The NLRB's policy as to whether to defer to an arbitrator's award created a split among NLRB Members that illustrates the Republican-Democrat division on the Board. Two Republicans outvoted one Democrat.

The Board's deferral policy is designed to preserve Board resources and to encourage private resolution of disputes.

In Smurfit-Stone Container Corporation, 344 NLRB No. 82 (05/16/205) the employer and union had a collective agreement. The employer unilaterally changed the attendance policy. The union grieved under the agreement and also filed an unfair labor practice charge alleging a Section 8(a)(5) violation for refusal to bargain over a mandatory subject.

The arbitrator ruled that the employer had a right to change the attendance policy.

The question for the Board was whether to (a) defer to that award and dismiss the case or (b) not defer and decide the case on its statutory merits.

The majority placed a heavy burden on the General Counsel to prove that the Board should not defer, and found that burden not to be met.

Dissenting Member Liebman argued against deferral. In her view the arbitrator made a decision that the employer had an inherent right to unilaterally change the policy unless the contract affirmatively required bargaining with the union, which is the exact opposite of what Section 8(a)(5) requires. Thus, she would hold that the arbitrator's decision was "repugnant to the Act" and not subject to deferral.

The majority, although describing the award in somewhat disparaging terms, said it was up the General Counsel to prove that the theory of inherent management rights was the only way the award could be explained, and that burden was not met.
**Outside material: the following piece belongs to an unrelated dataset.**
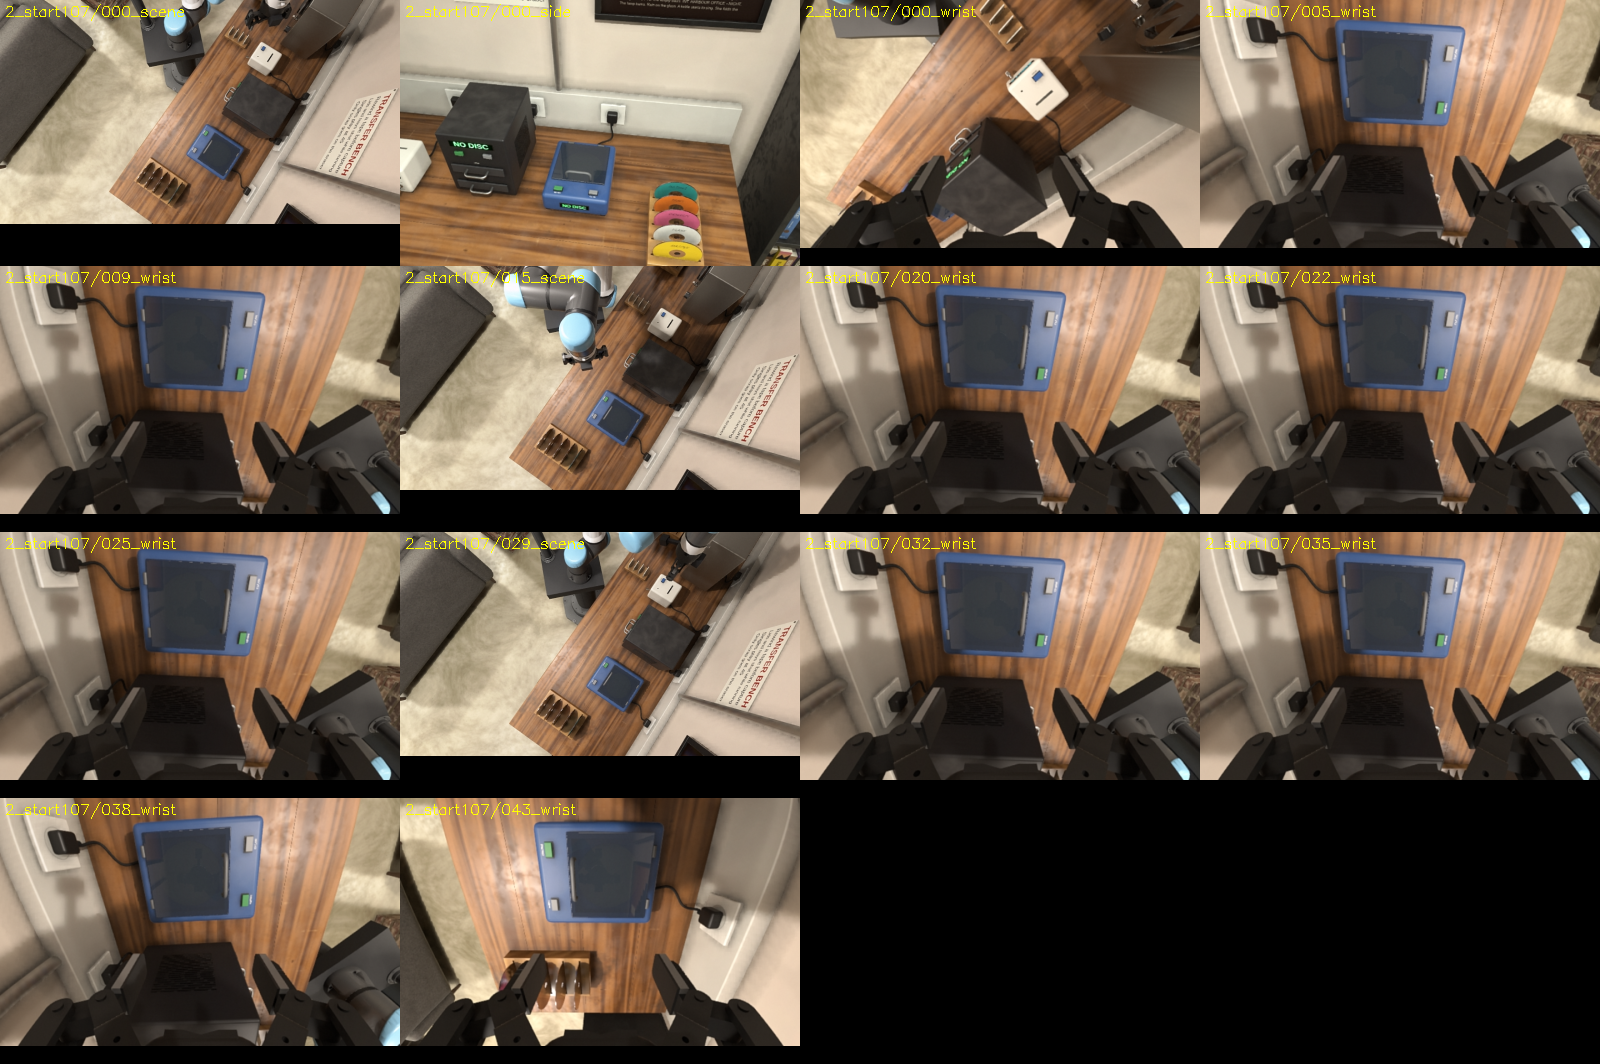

My view: If the arbitrator could have written the award to make it clear that the reasoning was not based on a theory that is the opposite of traditional 8(a)(5) reasoning, then there would be less reason for this case to go up to the full Board. Perhaps that was not possible here. In any event, arbitrators should keep in mind that a grievance might parallel an unfair labor practice proceeding, and they should write their awards accordingly. Just remember that if the Board defers to an arbitrator's award, then the parties will not get the benefit (or detriment) of a Board decision on the statutory merits.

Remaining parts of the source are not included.